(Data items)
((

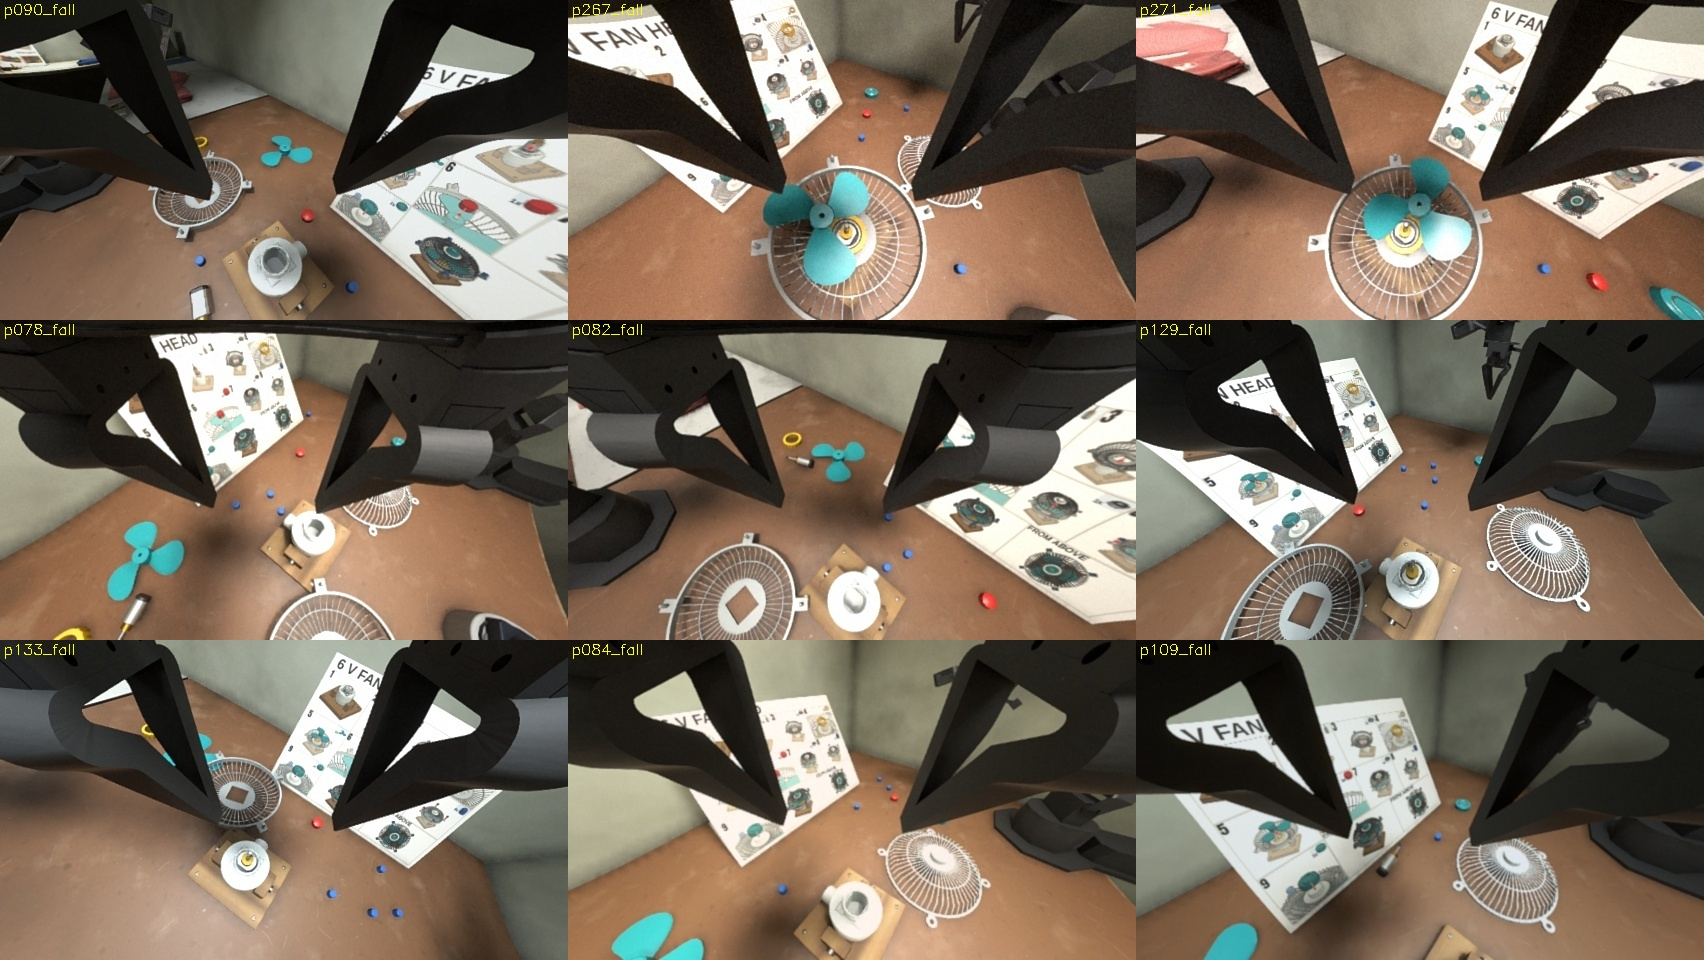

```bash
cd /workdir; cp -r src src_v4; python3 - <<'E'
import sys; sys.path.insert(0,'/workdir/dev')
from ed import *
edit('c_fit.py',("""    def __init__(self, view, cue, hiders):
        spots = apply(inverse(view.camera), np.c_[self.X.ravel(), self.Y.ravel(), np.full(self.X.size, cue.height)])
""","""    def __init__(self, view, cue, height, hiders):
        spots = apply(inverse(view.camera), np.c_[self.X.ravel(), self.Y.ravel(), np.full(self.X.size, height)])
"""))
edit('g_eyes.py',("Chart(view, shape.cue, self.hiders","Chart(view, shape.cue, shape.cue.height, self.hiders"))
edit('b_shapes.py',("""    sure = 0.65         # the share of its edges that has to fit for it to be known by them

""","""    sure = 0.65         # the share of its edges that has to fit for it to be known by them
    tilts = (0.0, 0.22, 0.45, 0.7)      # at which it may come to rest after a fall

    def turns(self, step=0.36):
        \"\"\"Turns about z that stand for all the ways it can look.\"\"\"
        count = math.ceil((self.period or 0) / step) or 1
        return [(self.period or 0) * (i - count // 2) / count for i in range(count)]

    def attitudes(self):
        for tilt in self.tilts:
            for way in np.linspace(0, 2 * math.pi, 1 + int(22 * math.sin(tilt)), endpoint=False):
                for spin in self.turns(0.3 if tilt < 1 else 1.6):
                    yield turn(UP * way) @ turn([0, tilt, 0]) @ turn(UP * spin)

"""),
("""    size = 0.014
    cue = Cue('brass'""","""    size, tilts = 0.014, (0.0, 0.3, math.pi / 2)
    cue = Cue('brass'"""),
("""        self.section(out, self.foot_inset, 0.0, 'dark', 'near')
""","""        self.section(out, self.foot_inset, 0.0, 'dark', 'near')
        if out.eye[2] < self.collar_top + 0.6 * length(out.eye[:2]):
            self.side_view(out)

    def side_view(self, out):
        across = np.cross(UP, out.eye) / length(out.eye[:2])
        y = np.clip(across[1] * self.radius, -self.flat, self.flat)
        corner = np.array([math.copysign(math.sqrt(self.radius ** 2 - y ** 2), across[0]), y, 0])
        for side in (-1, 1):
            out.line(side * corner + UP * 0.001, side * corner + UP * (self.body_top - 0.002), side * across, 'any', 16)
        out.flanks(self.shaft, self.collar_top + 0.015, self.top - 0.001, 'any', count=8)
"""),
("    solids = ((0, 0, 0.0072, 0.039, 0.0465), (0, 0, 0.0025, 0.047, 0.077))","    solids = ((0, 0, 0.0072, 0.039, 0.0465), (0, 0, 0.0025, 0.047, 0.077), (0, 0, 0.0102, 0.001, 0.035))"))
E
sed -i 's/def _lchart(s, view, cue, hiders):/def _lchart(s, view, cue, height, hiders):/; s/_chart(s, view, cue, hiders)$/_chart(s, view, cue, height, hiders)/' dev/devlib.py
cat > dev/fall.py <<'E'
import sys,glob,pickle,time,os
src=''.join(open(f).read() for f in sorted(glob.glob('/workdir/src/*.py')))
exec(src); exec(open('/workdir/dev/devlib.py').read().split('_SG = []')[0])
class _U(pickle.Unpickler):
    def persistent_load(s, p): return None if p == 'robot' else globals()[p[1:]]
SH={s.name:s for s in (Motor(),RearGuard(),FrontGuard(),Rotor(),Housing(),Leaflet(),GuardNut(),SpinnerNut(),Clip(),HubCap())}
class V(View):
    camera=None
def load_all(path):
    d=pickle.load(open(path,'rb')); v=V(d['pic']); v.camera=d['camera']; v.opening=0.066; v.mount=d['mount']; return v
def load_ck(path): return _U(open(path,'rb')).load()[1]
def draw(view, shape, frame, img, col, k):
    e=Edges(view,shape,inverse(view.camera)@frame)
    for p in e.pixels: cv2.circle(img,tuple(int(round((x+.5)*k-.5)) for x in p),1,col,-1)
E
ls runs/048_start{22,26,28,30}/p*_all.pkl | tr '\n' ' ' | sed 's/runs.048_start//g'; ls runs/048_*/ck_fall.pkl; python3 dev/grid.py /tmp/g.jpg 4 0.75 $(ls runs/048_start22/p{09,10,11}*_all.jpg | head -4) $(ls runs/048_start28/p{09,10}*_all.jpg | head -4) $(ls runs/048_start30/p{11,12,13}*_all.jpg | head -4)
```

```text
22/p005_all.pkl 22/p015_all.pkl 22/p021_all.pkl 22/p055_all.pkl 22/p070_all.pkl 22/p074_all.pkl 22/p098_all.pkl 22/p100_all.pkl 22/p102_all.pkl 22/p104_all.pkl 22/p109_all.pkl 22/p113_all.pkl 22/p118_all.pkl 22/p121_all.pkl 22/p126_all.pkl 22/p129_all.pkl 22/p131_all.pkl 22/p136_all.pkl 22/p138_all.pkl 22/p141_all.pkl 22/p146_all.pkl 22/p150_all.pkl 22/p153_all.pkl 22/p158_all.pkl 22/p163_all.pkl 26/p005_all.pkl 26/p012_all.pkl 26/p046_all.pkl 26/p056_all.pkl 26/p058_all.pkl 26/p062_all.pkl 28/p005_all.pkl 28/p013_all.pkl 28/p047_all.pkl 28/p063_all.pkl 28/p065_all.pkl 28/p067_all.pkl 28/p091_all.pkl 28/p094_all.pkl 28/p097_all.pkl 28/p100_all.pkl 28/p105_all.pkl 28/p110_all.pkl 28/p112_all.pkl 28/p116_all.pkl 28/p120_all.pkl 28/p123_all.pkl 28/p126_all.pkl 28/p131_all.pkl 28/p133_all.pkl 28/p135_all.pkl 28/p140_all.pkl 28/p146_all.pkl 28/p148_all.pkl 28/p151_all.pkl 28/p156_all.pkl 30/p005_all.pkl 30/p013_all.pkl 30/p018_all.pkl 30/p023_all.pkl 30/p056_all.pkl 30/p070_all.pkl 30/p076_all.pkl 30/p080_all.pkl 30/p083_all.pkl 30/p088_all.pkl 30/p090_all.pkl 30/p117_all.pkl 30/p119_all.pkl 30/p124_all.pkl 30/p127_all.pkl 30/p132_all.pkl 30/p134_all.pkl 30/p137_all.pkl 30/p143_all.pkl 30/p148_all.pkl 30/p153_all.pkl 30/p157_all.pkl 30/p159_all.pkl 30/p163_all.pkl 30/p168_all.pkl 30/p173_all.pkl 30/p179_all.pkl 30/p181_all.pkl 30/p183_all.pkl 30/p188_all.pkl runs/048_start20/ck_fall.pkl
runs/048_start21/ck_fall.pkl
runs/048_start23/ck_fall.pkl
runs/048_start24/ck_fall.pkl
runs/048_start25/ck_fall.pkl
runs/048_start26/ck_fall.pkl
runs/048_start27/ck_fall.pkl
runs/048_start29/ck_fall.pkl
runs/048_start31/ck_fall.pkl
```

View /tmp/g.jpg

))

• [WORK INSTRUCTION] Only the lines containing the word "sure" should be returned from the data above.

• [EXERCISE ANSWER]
edit('b_shapes.py',("""    sure = 0.65         # the share of its edges that has to fit for it to be known by them
""","""    sure = 0.65         # the share of its edges that has to fit for it to be known by them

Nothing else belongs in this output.